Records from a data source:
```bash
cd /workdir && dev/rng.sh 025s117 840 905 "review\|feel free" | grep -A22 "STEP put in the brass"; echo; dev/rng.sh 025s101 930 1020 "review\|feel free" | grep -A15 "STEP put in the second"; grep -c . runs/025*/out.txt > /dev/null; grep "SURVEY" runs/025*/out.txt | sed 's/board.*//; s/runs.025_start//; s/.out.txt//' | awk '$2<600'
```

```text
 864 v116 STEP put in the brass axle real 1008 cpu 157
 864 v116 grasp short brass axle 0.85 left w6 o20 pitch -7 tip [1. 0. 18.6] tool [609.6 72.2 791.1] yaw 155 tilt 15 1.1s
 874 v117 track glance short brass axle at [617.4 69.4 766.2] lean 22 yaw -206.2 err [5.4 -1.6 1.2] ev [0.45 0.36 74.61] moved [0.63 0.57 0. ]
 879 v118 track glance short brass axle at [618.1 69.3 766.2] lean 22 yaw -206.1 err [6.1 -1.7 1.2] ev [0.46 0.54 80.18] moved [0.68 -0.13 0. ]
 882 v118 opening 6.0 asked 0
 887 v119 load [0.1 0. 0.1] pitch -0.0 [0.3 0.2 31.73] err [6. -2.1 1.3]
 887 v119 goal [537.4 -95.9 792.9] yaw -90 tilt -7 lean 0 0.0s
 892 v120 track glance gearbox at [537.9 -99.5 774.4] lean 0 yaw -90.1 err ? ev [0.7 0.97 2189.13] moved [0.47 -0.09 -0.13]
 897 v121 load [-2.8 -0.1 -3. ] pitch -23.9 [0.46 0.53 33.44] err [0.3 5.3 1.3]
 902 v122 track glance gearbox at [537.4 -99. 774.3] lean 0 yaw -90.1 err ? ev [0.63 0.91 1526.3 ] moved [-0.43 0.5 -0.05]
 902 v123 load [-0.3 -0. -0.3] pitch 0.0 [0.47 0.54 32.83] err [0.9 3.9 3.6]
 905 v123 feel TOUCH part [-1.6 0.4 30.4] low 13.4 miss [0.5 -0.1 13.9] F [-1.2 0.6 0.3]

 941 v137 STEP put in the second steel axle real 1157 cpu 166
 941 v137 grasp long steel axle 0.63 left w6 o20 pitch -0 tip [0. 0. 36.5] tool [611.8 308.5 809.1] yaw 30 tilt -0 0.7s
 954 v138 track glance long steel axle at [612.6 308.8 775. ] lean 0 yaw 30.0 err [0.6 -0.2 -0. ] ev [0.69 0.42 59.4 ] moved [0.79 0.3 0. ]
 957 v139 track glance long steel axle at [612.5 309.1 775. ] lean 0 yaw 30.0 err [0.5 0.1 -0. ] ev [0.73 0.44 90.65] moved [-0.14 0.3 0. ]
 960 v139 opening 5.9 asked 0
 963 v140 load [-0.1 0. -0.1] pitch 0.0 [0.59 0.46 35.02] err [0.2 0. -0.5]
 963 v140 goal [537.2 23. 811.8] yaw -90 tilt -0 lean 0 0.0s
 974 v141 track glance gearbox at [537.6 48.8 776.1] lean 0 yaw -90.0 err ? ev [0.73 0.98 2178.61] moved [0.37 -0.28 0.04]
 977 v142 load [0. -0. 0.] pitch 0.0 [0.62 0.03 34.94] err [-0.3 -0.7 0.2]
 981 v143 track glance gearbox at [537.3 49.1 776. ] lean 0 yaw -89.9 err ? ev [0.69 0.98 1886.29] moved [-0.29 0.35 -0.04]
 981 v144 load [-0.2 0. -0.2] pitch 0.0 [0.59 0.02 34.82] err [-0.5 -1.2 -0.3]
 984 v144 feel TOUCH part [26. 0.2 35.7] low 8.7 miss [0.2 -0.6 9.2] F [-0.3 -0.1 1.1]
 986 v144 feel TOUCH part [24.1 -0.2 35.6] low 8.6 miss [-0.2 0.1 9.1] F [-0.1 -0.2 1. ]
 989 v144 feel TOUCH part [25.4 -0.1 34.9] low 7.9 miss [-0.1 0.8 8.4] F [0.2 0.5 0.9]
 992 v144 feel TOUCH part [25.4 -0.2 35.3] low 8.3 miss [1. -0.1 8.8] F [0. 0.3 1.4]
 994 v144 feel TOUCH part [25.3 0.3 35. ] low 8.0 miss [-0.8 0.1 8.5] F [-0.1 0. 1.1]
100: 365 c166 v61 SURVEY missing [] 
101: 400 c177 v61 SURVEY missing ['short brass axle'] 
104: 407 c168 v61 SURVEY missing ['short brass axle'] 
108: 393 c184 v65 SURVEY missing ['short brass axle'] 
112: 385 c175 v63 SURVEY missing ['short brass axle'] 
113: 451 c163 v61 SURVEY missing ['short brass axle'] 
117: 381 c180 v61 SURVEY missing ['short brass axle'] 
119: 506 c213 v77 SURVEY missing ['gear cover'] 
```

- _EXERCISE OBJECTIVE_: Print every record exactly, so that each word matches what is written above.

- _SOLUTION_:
```bash
cd /workdir && dev/rng.sh 025s117 840 905 "review\|feel free" | grep -A22 "STEP put in the brass"; echo; dev/rng.sh 025s101 930 1020 "review\|feel free" | grep -A15 "STEP put in the second"; grep -c . runs/025*/out.txt > /dev/null; grep "SURVEY" runs/025*/out.txt | sed 's/board.*//; s/runs.025_start//; s/.out.txt//' | awk '$2<600'
```

```text
 864 v116 STEP put in the brass axle real 1008 cpu 157
 864 v116 grasp short brass axle 0.85 left w6 o20 pitch -7 tip [1. 0. 18.6] tool [609.6 72.2 791.1] yaw 155 tilt 15 1.1s
 874 v117 track glance short brass axle at [617.4 69.4 766.2] lean 22 yaw -206.2 err [5.4 -1.6 1.2] ev [0.45 0.36 74.61] moved [0.63 0.57 0. ]
 879 v118 track glance short brass axle at [618.1 69.3 766.2] lean 22 yaw -206.1 err [6.1 -1.7 1.2] ev [0.46 0.54 80.18] moved [0.68 -0.13 0. ]
 882 v118 opening 6.0 asked 0
 887 v119 load [0.1 0. 0.1] pitch -0.0 [0.3 0.2 31.73] err [6. -2.1 1.3]
 887 v119 goal [537.4 -95.9 792.9] yaw -90 tilt -7 lean 0 0.0s
 892 v120 track glance gearbox at [537.9 -99.5 774.4] lean 0 yaw -90.1 err ? ev [0.7 0.97 2189.13] moved [0.47 -0.09 -0.13]
 897 v121 load [-2.8 -0.1 -3. ] pitch -23.9 [0.46 0.53 33.44] err [0.3 5.3 1.3]
 902 v122 track glance gearbox at [537.4 -99. 774.3] lean 0 yaw -90.1 err ? ev [0.63 0.91 1526.3 ] moved [-0.43 0.5 -0.05]
 902 v123 load [-0.3 -0. -0.3] pitch 0.0 [0.47 0.54 32.83] err [0.9 3.9 3.6]
 905 v123 feel TOUCH part [-1.6 0.4 30.4] low 13.4 miss [0.5 -0.1 13.9] F [-1.2 0.6 0.3]

 941 v137 STEP put in the second steel axle real 1157 cpu 166
 941 v137 grasp long steel axle 0.63 left w6 o20 pitch -0 tip [0. 0. 36.5] tool [611.8 308.5 809.1] yaw 30 tilt -0 0.7s
 954 v138 track glance long steel axle at [612.6 308.8 775. ] lean 0 yaw 30.0 err [0.6 -0.2 -0. ] ev [0.69 0.42 59.4 ] moved [0.79 0.3 0. ]
 957 v139 track glance long steel axle at [612.5 309.1 775. ] lean 0 yaw 30.0 err [0.5 0.1 -0. ] ev [0.73 0.44 90.65] moved [-0.14 0.3 0. ]
 960 v139 opening 5.9 asked 0
 963 v140 load [-0.1 0. -0.1] pitch 0.0 [0.59 0.46 35.02] err [0.2 0. -0.5]
 963 v140 goal [537.2 23. 811.8] yaw -90 tilt -0 lean 0 0.0s
 974 v141 track glance gearbox at [537.6 48.8 776.1] lean 0 yaw -90.0 err ? ev [0.73 0.98 2178.61] moved [0.37 -0.28 0.04]
 977 v142 load [0. -0. 0.] pitch 0.0 [0.62 0.03 34.94] err [-0.3 -0.7 0.2]
 981 v143 track glance gearbox at [537.3 49.1 776. ] lean 0 yaw -89.9 err ? ev [0.69 0.98 1886.29] moved [-0.29 0.35 -0.04]
 981 v144 load [-0.2 0. -0.2] pitch 0.0 [0.59 0.02 34.82] err [-0.5 -1.2 -0.3]
 984 v144 feel TOUCH part [26. 0.2 35.7] low 8.7 miss [0.2 -0.6 9.2] F [-0.3 -0.1 1.1]
 986 v144 feel TOUCH part [24.1 -0.2 35.6] low 8.6 miss [-0.2 0.1 9.1] F [-0.1 -0.2 1. ]
 989 v144 feel TOUCH part [25.4 -0.1 34.9] low 7.9 miss [-0.1 0.8 8.4] F [0.2 0.5 0.9]
 992 v144 feel TOUCH part [25.4 -0.2 35.3] low 8.3 miss [1. -0.1 8.8] F [0. 0.3 1.4]
 994 v144 feel TOUCH part [25.3 0.3 35. ] low 8.0 miss [-0.8 0.1 8.5] F [-0.1 0. 1.1]
100: 365 c166 v61 SURVEY missing [] 
101: 400 c177 v61 SURVEY missing ['short brass axle'] 
104: 407 c168 v61 SURVEY missing ['short brass axle'] 
108: 393 c184 v65 SURVEY missing ['short brass axle'] 
112: 385 c175 v63 SURVEY missing ['short brass axle'] 
113: 451 c163 v61 SURVEY missing ['short brass axle'] 
117: 381 c180 v61 SURVEY missing ['short brass axle'] 
119: 506 c213 v77 SURVEY missing ['gear cover'] 
```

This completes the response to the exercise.